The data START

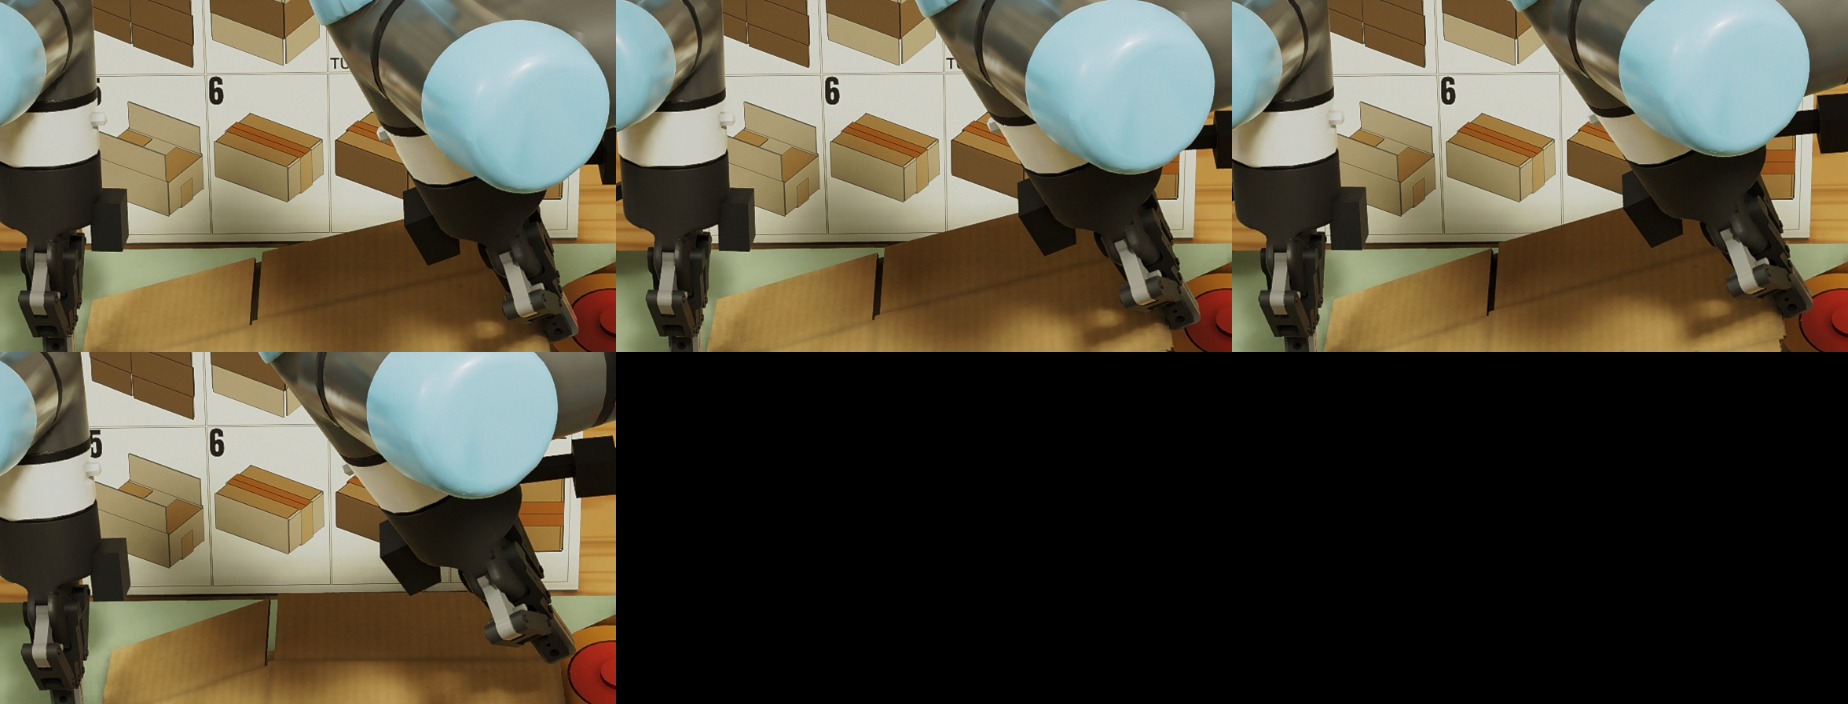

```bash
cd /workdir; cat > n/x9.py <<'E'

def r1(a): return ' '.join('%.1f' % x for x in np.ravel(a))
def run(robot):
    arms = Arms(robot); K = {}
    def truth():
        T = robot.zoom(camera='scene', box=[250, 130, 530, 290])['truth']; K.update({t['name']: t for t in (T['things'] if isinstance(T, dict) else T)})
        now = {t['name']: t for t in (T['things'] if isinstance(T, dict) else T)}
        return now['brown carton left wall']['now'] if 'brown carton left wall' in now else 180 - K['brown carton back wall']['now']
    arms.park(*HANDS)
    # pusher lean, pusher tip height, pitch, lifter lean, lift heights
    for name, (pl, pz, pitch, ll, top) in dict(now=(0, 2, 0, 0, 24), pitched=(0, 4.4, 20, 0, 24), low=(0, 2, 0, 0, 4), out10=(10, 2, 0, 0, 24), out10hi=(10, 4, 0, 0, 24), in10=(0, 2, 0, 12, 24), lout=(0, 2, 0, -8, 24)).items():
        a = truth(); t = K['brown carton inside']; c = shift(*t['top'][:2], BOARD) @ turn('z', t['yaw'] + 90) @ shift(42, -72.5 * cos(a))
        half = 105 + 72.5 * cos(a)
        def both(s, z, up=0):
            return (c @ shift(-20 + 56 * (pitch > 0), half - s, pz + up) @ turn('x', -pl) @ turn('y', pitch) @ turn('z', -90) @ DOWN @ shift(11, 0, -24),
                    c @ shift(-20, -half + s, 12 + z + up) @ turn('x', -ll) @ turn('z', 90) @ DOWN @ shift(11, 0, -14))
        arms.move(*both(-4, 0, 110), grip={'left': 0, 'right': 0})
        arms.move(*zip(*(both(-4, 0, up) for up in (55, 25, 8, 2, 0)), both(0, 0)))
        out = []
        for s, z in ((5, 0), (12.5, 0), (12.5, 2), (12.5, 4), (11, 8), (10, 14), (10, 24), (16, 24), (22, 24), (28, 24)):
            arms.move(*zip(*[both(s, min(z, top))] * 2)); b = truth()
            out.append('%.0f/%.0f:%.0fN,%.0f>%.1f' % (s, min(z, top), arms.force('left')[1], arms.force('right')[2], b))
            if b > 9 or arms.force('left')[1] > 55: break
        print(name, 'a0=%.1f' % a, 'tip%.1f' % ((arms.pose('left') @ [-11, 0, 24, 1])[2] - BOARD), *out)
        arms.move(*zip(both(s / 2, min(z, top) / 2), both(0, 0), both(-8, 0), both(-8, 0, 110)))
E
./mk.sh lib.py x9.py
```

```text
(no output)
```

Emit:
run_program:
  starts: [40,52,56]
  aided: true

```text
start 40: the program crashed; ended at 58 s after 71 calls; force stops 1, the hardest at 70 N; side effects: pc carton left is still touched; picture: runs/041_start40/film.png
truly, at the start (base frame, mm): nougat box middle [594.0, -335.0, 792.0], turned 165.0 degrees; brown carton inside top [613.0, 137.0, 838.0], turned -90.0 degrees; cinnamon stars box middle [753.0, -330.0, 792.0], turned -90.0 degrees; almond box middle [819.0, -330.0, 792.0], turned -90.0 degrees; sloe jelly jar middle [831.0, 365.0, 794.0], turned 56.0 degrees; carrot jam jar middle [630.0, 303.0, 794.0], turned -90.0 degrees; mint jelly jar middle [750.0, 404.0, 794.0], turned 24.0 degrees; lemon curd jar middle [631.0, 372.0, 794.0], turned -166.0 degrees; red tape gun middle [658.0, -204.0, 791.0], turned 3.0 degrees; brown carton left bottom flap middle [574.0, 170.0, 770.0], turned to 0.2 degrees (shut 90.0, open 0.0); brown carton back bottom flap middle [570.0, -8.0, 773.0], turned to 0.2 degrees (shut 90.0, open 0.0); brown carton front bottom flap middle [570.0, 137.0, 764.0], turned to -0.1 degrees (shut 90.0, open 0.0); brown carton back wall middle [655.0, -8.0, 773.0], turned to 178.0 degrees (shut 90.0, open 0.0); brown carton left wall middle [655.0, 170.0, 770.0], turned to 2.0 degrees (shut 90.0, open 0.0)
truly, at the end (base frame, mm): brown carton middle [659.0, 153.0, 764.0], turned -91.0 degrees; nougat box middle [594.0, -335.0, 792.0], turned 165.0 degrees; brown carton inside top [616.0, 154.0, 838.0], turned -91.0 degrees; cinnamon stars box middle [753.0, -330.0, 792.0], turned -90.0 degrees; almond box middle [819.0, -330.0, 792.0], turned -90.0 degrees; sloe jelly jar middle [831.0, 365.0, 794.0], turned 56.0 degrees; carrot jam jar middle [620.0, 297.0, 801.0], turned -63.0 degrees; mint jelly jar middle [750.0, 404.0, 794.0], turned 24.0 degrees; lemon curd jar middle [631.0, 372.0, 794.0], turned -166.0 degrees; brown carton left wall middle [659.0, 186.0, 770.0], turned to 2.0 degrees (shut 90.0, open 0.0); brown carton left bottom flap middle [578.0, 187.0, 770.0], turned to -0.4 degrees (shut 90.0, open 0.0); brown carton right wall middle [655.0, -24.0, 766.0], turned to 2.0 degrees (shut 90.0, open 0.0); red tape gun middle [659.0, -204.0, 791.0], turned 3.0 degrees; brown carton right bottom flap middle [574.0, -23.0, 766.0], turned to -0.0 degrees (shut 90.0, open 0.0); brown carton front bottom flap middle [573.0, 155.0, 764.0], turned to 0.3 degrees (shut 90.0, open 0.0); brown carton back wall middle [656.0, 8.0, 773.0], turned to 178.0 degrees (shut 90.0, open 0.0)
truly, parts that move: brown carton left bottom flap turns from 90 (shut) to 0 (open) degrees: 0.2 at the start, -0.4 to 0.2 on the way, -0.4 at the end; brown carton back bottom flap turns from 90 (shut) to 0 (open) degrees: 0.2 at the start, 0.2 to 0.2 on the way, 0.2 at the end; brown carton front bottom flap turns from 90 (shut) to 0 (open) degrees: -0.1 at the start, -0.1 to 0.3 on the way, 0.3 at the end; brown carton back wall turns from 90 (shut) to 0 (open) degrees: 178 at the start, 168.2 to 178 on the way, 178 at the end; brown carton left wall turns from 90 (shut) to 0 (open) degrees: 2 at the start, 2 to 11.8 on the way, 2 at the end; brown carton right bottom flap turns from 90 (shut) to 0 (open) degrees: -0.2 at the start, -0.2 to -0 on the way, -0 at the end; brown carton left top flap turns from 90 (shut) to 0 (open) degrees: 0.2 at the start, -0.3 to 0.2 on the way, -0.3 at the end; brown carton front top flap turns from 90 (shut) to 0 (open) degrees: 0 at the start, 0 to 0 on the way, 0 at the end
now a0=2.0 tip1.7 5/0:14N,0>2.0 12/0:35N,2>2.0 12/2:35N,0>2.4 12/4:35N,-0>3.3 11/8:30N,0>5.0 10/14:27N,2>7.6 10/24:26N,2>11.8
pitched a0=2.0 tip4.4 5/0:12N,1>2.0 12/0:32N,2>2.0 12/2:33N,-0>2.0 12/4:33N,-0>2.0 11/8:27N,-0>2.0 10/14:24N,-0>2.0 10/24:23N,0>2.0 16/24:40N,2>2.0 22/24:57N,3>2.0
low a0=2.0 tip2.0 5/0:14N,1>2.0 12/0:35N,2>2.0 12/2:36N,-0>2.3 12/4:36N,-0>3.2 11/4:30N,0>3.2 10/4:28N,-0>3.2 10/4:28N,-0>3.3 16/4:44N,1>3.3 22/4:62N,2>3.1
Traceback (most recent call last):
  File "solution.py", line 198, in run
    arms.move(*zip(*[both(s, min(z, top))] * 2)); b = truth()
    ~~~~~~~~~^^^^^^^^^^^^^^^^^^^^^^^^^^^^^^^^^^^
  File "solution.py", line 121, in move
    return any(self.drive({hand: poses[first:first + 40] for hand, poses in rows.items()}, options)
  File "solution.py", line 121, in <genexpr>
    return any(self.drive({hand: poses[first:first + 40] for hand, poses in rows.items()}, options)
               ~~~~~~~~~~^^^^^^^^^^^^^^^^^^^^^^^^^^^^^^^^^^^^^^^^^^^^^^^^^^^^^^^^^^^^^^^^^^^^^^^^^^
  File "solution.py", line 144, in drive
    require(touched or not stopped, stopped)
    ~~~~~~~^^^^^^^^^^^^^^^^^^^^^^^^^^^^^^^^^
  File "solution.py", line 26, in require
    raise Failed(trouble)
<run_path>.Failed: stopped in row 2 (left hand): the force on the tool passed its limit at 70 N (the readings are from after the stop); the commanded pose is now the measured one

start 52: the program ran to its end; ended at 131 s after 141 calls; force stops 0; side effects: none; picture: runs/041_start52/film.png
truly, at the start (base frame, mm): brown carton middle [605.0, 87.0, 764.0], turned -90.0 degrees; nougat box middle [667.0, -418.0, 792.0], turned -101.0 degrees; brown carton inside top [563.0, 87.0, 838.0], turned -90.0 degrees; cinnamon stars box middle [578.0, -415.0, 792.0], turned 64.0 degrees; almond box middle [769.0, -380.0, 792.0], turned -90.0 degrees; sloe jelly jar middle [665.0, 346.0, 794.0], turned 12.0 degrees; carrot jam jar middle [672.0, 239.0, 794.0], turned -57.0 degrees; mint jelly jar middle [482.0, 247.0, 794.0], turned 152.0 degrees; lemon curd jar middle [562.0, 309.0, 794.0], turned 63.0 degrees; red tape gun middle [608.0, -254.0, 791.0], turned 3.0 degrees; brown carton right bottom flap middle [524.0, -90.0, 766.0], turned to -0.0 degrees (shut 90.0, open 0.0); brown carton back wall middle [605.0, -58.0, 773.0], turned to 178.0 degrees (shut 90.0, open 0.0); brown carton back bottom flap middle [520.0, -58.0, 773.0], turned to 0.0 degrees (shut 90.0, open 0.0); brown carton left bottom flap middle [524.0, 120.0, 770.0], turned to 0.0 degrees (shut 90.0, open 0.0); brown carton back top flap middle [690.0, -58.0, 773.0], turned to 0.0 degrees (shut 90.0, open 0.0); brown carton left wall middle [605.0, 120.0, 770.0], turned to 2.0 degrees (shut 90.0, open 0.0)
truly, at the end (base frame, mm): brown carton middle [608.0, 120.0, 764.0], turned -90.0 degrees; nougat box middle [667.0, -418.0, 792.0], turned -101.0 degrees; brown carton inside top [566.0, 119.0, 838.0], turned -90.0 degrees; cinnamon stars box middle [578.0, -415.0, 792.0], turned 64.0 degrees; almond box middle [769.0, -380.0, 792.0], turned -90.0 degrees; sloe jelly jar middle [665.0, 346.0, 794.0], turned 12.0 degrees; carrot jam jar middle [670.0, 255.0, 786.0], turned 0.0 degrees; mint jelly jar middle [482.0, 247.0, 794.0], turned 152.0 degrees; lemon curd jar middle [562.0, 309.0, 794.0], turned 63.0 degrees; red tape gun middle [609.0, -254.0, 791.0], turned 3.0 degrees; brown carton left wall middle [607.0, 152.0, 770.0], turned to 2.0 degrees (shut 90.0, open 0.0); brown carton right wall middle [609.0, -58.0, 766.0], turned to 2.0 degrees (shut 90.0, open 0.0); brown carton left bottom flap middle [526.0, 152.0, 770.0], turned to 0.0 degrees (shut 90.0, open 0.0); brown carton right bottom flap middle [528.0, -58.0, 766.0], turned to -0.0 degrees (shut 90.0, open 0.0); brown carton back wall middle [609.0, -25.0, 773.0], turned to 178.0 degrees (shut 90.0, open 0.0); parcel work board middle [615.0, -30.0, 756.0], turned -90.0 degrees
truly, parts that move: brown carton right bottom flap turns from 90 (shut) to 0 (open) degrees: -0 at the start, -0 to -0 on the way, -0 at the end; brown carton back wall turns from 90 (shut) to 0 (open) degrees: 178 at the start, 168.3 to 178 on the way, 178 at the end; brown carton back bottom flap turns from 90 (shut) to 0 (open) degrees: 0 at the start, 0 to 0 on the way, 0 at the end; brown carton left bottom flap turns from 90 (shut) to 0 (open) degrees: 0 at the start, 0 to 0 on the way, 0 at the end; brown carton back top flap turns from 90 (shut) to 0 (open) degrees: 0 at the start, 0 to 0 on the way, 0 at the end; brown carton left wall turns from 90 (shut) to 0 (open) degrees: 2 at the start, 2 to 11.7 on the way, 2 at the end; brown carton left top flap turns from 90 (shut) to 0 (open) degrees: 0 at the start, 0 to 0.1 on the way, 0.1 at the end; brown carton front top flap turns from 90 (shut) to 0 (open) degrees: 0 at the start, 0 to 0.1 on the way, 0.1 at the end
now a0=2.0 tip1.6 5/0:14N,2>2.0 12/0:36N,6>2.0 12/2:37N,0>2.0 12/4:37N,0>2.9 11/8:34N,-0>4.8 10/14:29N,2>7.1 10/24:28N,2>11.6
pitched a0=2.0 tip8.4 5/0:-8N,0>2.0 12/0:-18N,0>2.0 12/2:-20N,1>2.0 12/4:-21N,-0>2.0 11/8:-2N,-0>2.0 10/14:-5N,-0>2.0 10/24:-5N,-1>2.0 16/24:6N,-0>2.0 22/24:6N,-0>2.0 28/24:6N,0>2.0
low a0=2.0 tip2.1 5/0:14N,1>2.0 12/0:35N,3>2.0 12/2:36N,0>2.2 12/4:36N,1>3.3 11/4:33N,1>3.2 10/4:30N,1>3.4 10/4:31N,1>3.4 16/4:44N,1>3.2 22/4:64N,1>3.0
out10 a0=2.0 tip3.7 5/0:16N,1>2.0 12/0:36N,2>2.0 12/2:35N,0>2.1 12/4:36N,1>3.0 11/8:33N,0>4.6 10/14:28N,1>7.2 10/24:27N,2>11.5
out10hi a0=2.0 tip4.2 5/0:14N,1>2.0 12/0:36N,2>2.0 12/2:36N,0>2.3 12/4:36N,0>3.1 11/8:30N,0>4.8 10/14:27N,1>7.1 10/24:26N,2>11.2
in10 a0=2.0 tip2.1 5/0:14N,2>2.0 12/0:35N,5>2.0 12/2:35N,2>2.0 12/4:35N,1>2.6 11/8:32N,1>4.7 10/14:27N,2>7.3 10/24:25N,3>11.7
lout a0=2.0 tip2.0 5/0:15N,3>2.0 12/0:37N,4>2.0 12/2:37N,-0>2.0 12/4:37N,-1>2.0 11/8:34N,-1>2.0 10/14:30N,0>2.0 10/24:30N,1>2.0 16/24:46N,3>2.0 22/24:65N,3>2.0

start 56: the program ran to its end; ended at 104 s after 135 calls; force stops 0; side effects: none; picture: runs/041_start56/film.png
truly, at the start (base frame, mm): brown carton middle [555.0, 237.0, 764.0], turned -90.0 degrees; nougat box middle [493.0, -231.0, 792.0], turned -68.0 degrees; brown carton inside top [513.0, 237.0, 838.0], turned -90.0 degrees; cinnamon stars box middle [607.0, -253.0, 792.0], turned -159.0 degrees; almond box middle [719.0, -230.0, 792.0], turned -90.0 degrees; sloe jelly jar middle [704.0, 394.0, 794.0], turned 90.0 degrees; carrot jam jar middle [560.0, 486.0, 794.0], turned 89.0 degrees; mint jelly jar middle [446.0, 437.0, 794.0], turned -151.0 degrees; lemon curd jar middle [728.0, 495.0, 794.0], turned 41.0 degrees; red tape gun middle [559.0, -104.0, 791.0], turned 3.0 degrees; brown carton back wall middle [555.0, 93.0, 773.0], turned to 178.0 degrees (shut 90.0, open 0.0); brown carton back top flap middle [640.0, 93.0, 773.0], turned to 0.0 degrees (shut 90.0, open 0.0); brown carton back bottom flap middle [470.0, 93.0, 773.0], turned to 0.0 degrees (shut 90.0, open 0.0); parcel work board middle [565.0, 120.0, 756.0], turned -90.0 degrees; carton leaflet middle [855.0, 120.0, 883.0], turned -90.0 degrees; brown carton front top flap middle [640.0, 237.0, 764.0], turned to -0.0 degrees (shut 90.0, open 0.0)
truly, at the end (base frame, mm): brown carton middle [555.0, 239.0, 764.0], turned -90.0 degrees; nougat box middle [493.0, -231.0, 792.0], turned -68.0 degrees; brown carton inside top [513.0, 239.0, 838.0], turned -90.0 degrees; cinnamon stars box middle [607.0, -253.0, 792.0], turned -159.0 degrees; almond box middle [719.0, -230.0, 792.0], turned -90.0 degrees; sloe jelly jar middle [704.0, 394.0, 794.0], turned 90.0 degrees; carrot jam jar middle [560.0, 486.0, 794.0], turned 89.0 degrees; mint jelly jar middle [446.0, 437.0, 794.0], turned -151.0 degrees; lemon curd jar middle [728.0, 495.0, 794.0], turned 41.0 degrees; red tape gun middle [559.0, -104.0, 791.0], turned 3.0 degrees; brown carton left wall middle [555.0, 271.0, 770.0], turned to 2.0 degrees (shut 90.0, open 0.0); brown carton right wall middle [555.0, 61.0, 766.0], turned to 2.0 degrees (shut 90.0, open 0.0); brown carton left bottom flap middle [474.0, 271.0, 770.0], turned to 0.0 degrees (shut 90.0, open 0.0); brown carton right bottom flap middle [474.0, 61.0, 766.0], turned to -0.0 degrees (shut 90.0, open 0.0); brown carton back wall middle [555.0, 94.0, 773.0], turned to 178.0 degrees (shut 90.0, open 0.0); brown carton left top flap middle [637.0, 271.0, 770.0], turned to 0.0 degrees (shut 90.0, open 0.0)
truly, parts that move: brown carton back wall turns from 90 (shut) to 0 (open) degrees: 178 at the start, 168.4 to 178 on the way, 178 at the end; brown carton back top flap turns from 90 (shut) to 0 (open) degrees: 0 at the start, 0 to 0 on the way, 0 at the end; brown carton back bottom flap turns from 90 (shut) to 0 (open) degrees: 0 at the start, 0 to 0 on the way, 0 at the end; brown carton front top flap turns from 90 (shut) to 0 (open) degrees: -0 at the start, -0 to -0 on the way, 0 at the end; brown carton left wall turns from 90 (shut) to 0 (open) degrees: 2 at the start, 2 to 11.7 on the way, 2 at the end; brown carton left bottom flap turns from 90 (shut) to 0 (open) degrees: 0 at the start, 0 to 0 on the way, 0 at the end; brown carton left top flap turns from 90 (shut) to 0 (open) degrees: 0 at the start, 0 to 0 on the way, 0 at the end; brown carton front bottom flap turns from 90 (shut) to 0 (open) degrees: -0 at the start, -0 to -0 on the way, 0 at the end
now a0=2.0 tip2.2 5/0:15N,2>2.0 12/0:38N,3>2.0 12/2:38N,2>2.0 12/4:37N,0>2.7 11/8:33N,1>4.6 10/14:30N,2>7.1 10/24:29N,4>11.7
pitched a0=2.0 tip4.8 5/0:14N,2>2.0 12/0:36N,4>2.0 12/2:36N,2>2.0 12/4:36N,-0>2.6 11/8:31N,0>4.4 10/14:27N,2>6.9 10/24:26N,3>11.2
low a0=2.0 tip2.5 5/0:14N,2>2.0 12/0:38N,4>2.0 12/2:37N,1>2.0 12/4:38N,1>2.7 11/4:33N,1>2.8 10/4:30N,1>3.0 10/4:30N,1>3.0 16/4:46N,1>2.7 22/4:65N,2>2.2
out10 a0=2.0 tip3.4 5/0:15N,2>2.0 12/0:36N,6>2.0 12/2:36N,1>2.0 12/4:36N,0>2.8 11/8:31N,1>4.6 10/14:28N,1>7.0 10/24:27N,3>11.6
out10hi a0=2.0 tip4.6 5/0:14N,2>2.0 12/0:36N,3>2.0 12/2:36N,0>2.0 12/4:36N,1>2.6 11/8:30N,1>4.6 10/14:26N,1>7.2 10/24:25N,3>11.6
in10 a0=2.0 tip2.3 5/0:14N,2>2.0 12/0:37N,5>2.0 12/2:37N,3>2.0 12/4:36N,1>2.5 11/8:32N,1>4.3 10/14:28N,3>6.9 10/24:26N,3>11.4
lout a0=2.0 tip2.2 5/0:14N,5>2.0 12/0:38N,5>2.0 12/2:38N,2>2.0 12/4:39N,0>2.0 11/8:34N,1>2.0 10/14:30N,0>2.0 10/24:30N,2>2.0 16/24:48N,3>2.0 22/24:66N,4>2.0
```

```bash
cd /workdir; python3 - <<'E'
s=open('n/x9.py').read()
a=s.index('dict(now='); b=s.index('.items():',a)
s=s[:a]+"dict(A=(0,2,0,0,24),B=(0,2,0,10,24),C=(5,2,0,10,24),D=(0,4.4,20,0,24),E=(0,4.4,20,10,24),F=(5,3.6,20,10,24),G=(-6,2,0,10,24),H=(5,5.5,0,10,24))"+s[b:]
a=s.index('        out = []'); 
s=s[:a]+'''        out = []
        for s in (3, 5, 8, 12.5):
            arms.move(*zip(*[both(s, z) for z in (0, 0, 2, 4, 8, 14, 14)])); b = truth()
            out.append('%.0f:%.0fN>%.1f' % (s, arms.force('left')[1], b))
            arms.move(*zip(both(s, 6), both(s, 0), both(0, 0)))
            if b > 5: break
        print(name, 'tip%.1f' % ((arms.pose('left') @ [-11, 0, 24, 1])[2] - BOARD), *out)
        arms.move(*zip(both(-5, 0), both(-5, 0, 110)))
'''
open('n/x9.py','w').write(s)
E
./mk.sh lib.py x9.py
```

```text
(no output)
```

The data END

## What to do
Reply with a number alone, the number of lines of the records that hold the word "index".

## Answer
2